An American sitting at the table with the manager and an interpreter-chauffeur the American had hired in Brussels said if it were another time, he might be waiting to see Charlemagne or Napoleon or Hitler, who had also passed that way, instead of Eddy Merckx.

"What?" said the interpreter. "Pardon? I—you must forgive, sir. It is the first time I am so short with a champion."

"Short?" said the American.

"There," he nodded toward a table where a group of young men were having what would be called in South Bend a team meal. " Eddy Merckx."

"Oh, close. You have never been so close."

"Yes. That is it." He was beaming. The object of his admiration sat quietly in the midst of his fellow diners. He had the lean look of a fencer and appeared more Latin than Flemish: olive skin, coarse black hair low on the forehead, heavy-lidded eyes.
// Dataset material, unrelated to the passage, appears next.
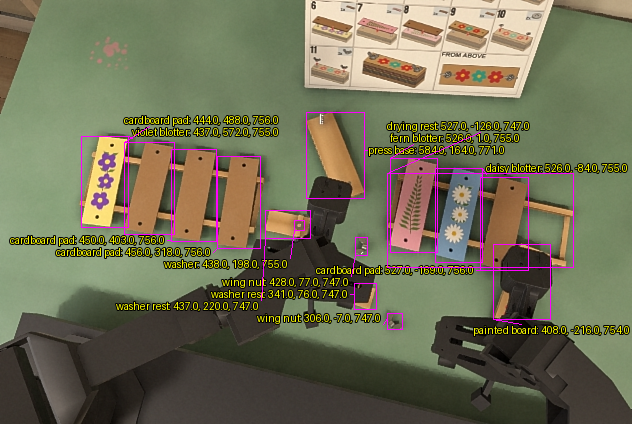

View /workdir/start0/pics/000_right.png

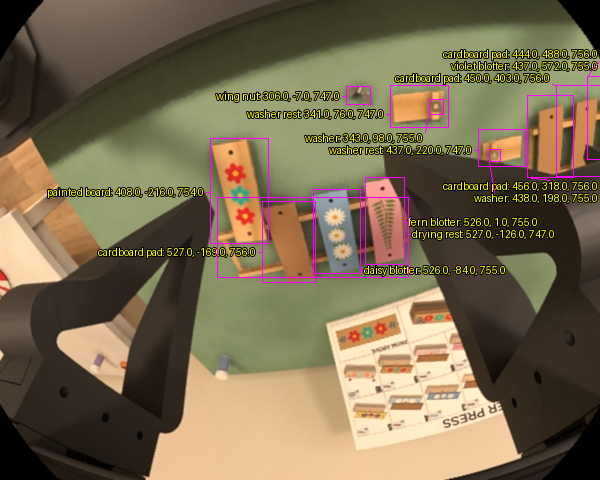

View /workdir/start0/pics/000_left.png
His group, the 17-man team called "Molteni" after the Italian salami king who sponsors it, had passed from hors d'oeuvres to steaming bowls of vegetables and meat and was, by the volume of conversation, in high spirits. There were bottles of red wine on the table. Tomorrow they would ride bicycles for six hours without stopping, and they were in the final fueling process. Now and again grown people and children lingered at a respectful distance to stare at the lean young man in the middle. One small boy wore a cyclist's cap with EDDY MERCKX embroidered on the bottom and an image of the man at the table sewn on the peak.

"He is an idol," said the manager, gesturing with his fork. "There has never been one like him, never in the history of cycling. Not Anquetil. Not Poulidor. No one."

"He has been shotting with the king," said the interpreter. "He is a friend of the king. He shot the deer."